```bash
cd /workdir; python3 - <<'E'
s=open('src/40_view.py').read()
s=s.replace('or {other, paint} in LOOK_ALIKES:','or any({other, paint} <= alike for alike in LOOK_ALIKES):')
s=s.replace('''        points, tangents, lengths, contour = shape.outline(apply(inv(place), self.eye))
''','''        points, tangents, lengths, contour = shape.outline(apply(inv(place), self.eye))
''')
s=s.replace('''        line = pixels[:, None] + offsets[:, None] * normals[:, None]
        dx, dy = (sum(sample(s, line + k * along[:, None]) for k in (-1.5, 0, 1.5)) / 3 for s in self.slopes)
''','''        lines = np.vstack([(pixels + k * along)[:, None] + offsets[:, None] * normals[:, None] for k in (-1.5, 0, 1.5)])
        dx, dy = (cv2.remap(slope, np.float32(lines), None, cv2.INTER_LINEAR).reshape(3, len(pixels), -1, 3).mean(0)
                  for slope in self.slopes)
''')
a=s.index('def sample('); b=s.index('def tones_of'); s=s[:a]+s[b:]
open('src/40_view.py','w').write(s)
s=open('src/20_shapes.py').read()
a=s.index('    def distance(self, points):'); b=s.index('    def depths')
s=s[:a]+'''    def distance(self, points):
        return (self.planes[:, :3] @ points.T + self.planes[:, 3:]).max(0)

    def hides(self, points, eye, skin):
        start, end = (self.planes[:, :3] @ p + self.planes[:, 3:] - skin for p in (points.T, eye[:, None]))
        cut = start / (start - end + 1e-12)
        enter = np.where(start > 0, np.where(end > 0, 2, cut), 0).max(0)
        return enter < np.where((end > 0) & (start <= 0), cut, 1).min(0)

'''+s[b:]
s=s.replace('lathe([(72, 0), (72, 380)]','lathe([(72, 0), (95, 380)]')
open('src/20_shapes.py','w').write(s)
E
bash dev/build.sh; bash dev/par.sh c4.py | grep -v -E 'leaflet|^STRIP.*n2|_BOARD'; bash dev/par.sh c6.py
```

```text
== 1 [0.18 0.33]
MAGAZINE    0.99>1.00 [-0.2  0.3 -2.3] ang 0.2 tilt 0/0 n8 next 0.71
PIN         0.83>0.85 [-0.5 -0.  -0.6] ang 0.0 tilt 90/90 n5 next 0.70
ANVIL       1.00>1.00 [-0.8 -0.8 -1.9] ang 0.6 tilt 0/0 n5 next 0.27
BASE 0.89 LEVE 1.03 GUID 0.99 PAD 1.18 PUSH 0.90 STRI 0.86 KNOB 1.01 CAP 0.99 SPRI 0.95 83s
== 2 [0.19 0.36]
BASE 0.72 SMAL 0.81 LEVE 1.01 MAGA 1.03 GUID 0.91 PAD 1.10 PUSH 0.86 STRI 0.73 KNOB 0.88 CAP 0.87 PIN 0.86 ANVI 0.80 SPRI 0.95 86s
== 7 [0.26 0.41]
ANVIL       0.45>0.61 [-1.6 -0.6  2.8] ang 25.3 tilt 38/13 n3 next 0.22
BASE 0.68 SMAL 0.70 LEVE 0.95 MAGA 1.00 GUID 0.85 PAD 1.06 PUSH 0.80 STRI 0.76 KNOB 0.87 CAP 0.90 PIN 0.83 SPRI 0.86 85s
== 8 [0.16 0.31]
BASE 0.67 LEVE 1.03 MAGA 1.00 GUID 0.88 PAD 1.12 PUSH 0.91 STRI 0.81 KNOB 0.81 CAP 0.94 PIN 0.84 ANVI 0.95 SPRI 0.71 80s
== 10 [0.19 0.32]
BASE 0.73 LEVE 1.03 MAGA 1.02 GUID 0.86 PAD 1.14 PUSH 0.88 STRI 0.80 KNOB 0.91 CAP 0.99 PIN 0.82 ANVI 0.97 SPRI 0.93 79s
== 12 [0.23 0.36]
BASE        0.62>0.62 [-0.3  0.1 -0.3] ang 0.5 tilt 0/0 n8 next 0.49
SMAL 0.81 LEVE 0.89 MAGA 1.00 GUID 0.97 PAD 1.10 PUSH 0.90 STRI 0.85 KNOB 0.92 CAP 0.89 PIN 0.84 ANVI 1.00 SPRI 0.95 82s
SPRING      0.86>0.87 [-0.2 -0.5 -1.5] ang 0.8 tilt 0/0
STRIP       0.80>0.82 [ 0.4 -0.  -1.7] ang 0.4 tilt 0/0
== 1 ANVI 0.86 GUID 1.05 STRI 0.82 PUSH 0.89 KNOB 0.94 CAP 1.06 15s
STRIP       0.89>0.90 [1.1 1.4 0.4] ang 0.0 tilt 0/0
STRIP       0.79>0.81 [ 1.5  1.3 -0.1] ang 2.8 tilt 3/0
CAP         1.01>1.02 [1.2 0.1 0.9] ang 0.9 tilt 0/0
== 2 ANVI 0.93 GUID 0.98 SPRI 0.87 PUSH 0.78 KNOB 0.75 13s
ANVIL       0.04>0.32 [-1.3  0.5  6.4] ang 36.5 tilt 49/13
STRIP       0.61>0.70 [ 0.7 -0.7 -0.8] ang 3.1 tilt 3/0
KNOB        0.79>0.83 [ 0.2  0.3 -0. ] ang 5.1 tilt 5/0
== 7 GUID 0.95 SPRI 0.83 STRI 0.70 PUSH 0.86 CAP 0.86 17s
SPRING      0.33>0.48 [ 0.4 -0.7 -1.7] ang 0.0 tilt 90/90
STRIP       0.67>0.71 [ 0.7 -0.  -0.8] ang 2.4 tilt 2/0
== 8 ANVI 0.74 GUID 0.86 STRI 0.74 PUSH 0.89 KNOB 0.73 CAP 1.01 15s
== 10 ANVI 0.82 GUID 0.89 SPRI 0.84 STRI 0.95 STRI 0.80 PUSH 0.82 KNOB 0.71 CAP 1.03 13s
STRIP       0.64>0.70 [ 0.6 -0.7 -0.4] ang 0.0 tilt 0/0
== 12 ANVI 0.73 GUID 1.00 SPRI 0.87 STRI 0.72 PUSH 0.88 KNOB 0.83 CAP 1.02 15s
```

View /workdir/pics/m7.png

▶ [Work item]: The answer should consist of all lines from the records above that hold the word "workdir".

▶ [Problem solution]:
cd /workdir; python3 - <<'E'
View /workdir/pics/m7.png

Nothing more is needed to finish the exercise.